兄は厳粛な面持ちでロザリンドを引き寄せると、額を合わせて摺り寄せた。
「だから、改めてお礼を言いたい。ありがとう。ここに連れてきてくれてありがとう。お前のおかげだ。ロザリンド。本当に感謝している」
「よかった。今だから言えるけれど、殺してしまいたいくらい、お兄様のことが憎かったわ」
「ああ。わかるよ。ひと思いにやられても、文句は言えなかった」
「ううん。私もお母様も、兄さまに頼りきりだった。
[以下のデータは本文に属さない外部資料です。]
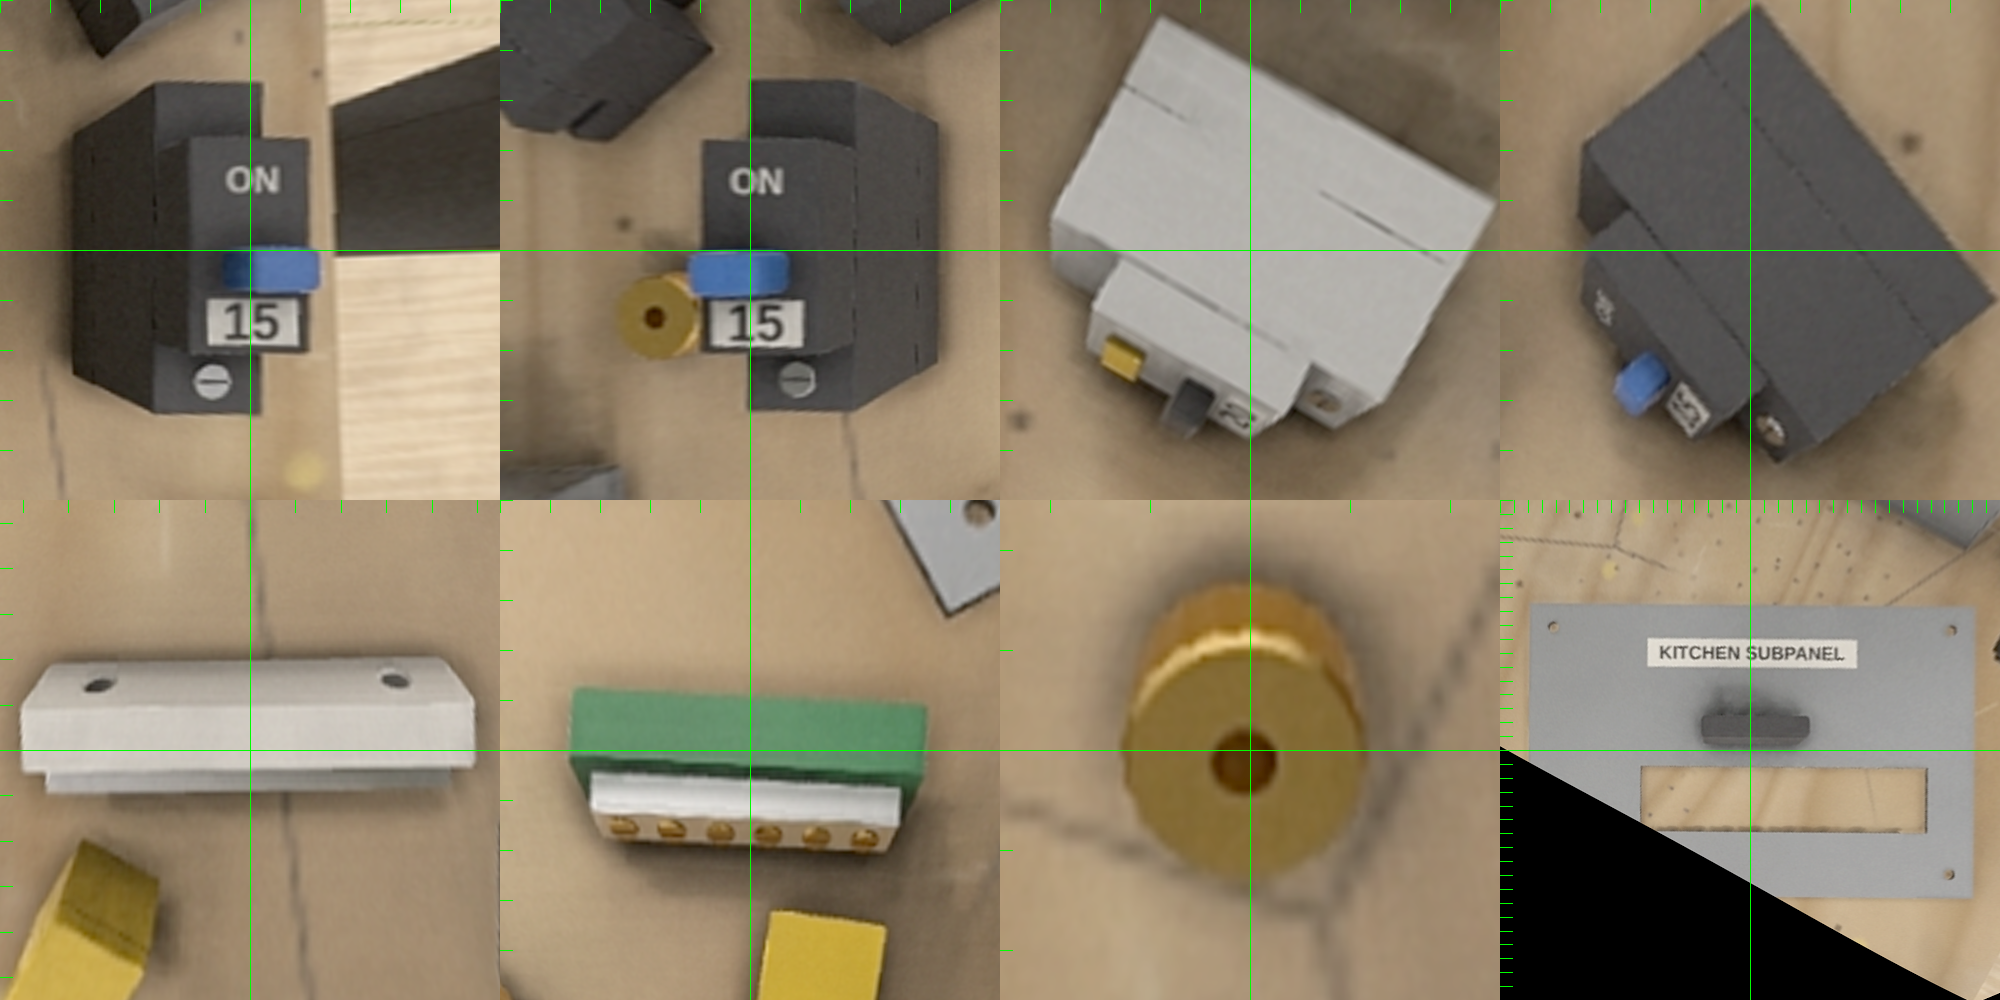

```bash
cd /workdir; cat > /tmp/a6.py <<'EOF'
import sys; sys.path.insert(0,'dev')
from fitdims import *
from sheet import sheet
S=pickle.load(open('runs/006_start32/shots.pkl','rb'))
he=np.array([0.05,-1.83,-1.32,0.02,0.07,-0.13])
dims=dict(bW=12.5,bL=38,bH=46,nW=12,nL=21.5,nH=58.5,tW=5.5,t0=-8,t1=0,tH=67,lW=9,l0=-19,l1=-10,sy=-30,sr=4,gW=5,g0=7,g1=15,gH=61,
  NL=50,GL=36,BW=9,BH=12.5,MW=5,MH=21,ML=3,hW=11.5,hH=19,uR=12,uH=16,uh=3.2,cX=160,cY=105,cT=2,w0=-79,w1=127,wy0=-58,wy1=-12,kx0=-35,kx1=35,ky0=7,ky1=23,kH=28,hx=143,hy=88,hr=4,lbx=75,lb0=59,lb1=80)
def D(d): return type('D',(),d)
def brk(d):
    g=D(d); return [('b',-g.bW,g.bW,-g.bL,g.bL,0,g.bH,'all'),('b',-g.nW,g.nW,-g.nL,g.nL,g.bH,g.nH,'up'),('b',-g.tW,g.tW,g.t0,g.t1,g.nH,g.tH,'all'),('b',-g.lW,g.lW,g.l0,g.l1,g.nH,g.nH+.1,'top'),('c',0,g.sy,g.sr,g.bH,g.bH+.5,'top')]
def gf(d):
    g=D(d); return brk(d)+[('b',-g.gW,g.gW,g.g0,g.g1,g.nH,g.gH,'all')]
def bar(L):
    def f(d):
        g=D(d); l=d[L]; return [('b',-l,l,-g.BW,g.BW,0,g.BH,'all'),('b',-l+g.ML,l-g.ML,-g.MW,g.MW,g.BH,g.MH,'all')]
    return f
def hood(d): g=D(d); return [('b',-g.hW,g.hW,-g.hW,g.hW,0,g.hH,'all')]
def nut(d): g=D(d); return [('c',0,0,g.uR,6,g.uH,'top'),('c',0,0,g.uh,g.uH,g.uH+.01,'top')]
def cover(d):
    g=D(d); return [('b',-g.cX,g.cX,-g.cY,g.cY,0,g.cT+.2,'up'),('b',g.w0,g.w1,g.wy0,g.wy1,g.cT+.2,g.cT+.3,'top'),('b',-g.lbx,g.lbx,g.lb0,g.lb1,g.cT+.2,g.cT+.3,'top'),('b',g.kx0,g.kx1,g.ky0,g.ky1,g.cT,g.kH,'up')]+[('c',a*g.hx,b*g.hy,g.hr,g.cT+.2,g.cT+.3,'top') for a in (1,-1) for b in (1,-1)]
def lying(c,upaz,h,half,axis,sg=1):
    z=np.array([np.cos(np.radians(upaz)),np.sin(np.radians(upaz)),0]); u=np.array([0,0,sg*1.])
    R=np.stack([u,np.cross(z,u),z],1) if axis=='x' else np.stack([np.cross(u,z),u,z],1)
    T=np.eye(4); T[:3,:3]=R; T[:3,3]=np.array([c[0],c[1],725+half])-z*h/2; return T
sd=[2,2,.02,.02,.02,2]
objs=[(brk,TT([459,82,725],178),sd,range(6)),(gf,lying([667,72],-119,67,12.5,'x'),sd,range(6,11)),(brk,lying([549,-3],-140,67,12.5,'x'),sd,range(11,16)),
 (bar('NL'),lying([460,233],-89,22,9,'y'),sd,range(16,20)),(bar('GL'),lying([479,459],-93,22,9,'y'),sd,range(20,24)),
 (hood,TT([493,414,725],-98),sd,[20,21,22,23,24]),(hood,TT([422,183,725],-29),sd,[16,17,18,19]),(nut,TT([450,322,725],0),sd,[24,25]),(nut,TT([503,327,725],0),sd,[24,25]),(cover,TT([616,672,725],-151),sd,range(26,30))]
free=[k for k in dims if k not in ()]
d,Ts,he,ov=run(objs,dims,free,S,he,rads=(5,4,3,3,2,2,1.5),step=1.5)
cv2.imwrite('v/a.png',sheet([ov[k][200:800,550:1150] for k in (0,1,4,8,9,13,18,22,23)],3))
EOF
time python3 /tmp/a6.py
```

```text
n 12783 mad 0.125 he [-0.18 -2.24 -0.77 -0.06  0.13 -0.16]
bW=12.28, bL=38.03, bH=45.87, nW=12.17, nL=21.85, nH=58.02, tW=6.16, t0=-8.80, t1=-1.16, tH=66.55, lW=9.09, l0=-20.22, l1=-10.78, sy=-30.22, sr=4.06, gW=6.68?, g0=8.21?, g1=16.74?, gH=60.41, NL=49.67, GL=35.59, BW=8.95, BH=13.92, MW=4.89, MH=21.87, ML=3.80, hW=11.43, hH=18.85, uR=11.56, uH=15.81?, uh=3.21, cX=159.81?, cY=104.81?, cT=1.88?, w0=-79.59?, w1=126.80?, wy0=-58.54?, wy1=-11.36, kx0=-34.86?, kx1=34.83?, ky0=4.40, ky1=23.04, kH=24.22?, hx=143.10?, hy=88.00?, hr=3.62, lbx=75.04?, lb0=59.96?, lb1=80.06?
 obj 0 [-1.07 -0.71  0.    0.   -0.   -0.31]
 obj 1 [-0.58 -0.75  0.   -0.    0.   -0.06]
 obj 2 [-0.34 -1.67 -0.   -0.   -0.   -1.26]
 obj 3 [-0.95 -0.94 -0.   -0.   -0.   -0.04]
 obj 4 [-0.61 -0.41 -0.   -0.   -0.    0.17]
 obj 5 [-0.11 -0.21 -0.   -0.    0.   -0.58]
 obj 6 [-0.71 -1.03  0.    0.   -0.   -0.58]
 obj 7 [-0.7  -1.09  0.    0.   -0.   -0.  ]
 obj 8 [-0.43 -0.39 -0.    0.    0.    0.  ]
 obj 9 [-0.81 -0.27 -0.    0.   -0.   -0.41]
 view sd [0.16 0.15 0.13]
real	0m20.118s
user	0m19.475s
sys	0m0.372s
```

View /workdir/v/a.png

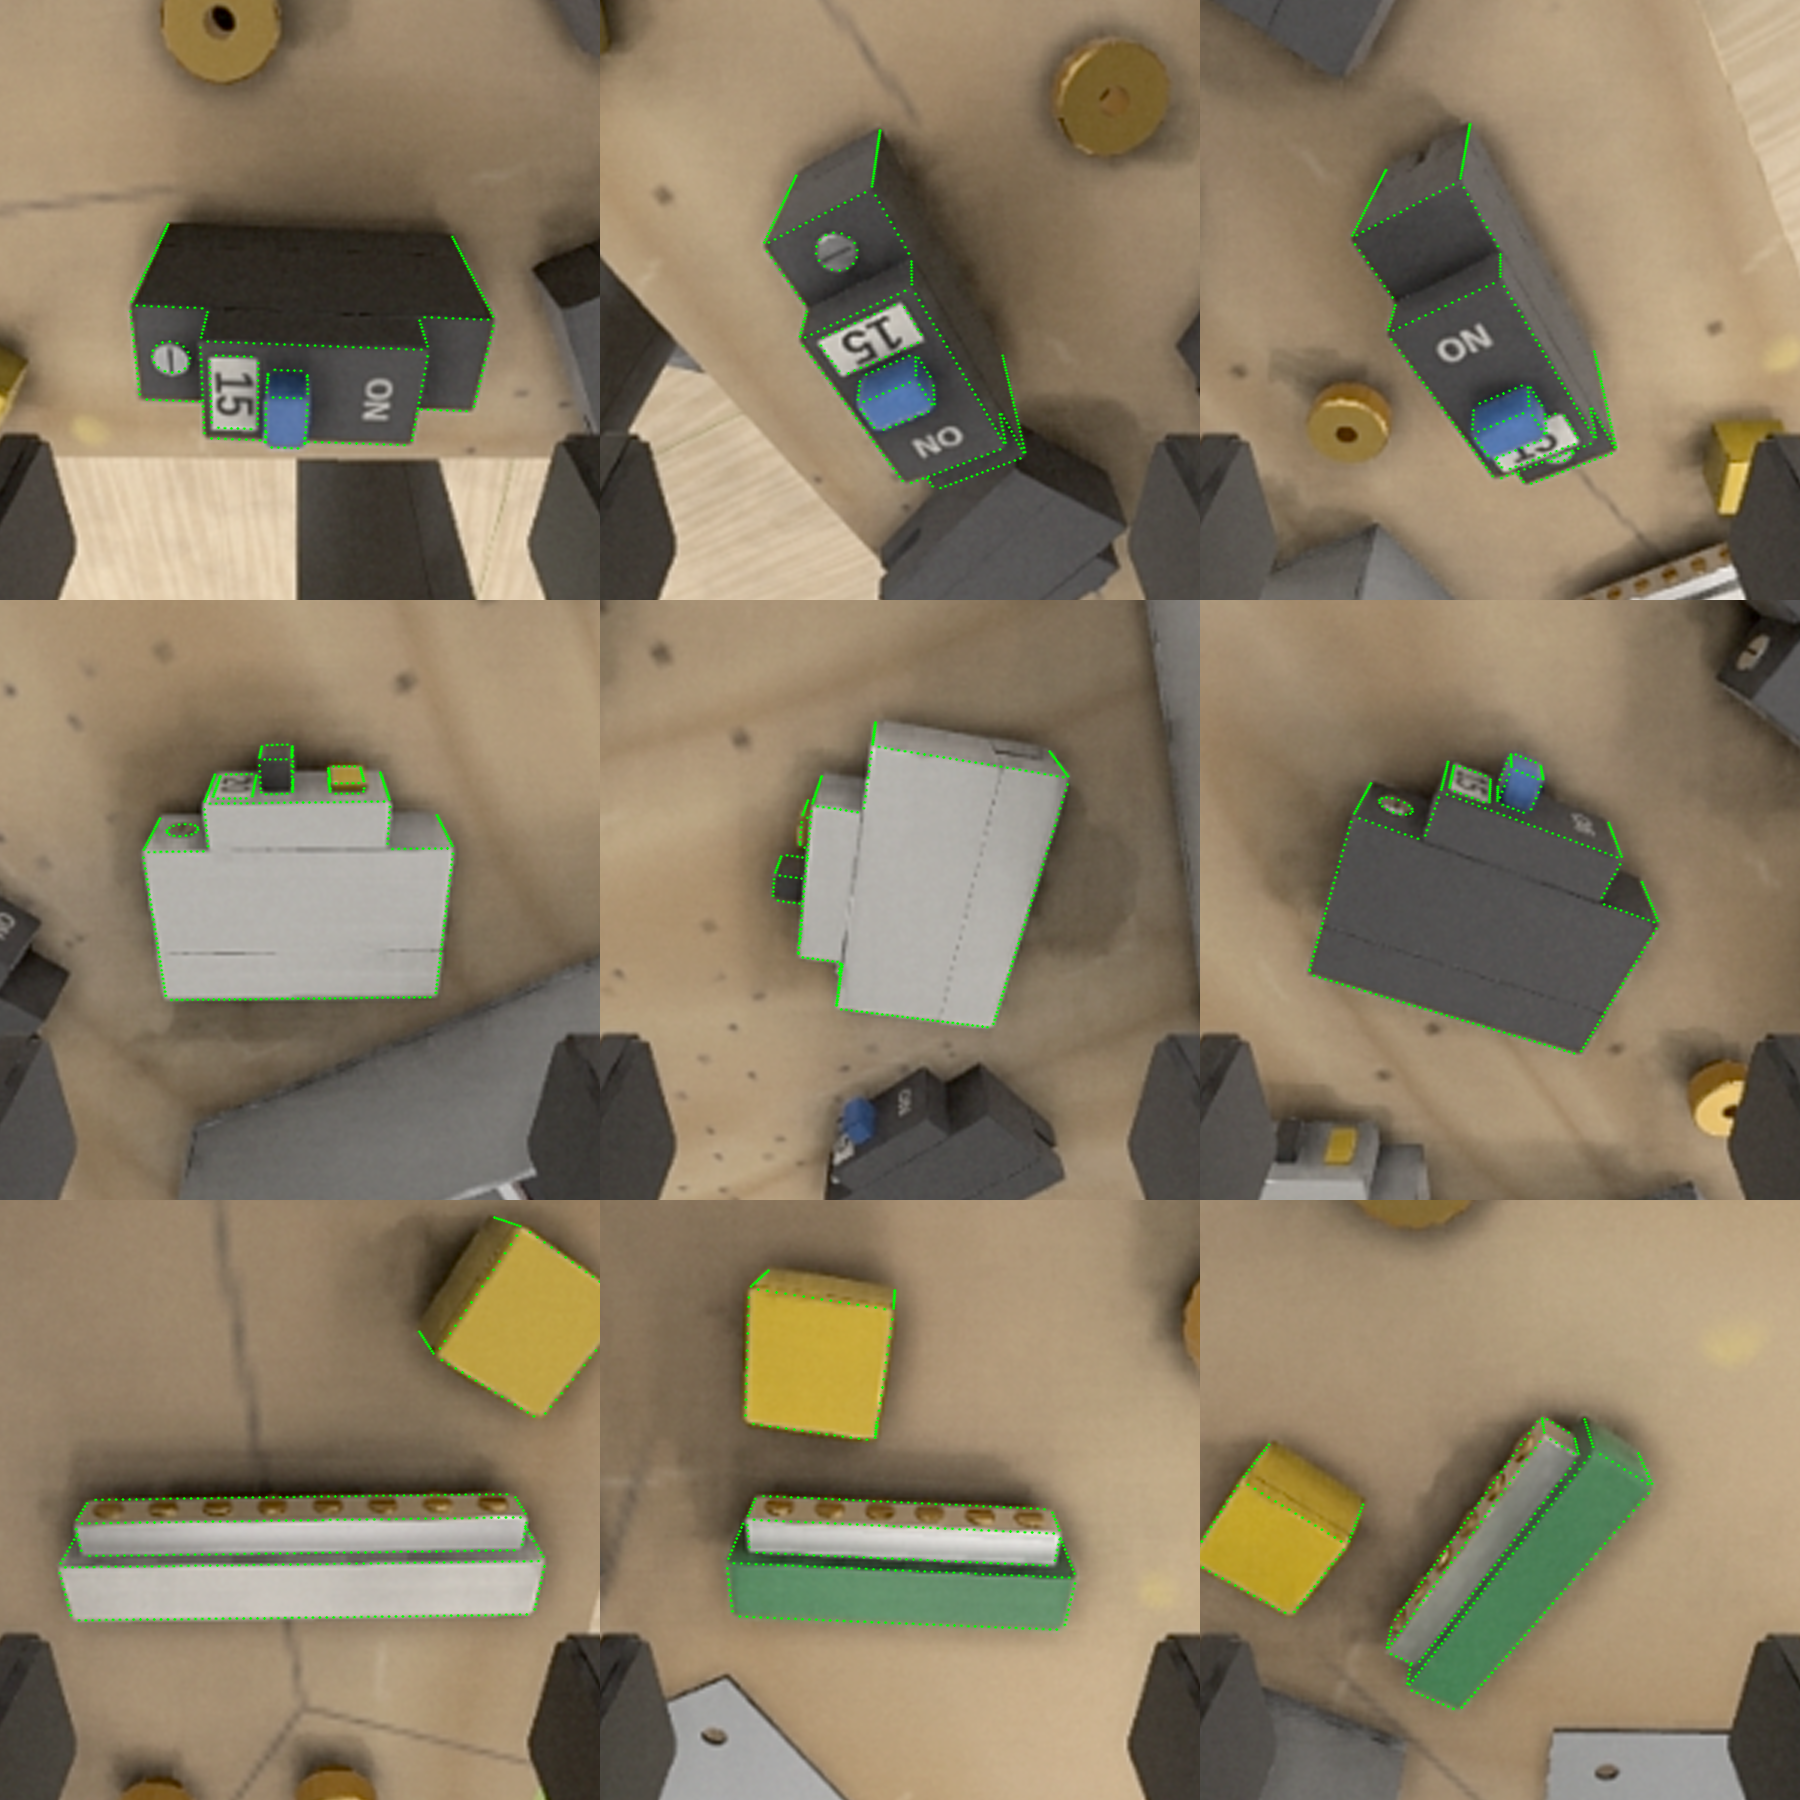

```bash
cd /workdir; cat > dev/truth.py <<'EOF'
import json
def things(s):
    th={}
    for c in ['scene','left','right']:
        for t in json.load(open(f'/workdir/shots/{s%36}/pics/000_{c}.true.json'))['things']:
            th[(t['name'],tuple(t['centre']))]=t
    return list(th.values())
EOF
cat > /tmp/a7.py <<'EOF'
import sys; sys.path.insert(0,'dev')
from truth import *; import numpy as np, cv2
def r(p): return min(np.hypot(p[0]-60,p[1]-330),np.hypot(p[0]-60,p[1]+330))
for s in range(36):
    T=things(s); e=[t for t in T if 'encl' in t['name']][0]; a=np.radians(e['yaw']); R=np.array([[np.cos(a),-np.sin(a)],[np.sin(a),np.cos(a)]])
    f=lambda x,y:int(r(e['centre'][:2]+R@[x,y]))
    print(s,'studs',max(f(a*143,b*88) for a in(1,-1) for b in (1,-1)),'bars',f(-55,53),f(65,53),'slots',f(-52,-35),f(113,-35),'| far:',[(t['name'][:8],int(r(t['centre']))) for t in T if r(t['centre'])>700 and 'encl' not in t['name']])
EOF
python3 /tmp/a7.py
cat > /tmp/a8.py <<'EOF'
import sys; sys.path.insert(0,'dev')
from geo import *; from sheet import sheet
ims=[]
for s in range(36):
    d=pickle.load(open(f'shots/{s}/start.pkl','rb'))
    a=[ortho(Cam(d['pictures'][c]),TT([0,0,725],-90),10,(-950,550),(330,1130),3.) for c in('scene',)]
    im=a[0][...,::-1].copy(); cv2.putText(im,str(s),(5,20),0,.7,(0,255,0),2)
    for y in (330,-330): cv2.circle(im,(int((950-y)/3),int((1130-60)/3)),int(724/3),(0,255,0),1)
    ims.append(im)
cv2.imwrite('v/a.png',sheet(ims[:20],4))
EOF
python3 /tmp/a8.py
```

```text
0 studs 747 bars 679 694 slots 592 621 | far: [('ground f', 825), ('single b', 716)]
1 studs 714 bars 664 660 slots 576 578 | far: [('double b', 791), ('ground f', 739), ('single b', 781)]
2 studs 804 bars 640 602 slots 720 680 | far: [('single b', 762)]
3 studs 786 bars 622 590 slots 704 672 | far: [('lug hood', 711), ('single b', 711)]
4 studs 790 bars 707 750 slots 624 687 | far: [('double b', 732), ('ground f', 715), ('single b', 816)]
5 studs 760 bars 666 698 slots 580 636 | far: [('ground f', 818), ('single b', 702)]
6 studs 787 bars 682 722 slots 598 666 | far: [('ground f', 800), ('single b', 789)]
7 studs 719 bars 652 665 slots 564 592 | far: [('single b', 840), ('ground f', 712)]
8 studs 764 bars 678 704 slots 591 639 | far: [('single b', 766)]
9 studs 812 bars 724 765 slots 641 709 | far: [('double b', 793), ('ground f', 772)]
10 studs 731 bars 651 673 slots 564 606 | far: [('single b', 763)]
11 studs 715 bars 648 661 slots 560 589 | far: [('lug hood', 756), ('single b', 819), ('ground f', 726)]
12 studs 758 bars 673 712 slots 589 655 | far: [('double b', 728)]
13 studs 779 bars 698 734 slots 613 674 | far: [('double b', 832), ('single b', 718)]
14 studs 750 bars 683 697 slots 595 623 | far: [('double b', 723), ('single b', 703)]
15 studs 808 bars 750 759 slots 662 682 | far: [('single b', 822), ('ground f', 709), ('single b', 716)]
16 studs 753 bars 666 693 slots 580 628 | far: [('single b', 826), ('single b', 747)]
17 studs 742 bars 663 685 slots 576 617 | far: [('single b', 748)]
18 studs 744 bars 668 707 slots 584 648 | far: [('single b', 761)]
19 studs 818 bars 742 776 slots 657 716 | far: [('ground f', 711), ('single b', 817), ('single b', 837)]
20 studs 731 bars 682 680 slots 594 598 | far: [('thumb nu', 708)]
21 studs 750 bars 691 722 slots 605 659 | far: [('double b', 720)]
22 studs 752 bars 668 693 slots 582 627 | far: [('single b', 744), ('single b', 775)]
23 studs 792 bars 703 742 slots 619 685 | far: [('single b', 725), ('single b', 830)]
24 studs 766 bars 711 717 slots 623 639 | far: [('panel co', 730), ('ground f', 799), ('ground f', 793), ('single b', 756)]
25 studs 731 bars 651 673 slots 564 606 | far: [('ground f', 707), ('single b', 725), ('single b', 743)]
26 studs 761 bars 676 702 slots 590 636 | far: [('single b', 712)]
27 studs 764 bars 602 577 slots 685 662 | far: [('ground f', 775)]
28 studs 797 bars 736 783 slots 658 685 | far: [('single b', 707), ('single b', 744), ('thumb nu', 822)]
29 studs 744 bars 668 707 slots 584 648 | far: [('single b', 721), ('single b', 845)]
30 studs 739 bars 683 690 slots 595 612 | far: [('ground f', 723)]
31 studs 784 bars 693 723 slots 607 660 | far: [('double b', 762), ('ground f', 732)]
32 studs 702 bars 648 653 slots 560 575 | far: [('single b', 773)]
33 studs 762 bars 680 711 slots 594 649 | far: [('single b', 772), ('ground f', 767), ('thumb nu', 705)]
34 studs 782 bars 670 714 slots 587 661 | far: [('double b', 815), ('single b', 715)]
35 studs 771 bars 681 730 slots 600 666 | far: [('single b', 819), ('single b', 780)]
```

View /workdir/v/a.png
お兄様が何とかすべきだからって、なにもかも背負わせて、しらんぷり。家のことも財産のことも何も考えたことが無かった。それじゃいけなかったのだわ」
兄はかすかにかぶりを振った。悪いのはあくまで自分一人だと言いたげに。その手はロザリンドの頭を数回撫でて、離れていった。
「というわけで、法学修練士メダルはお前に進呈する。僕のあげられるものは、あれくらいなものだ。あのメダルを持っておけば、王立図書館に入れるぞ」
「まあ。素敵」
ロザリンドは髪に手をやった。この短い髪の毛で男装をして、さらにメダルまで持っていけば、女とばれることはないだろう。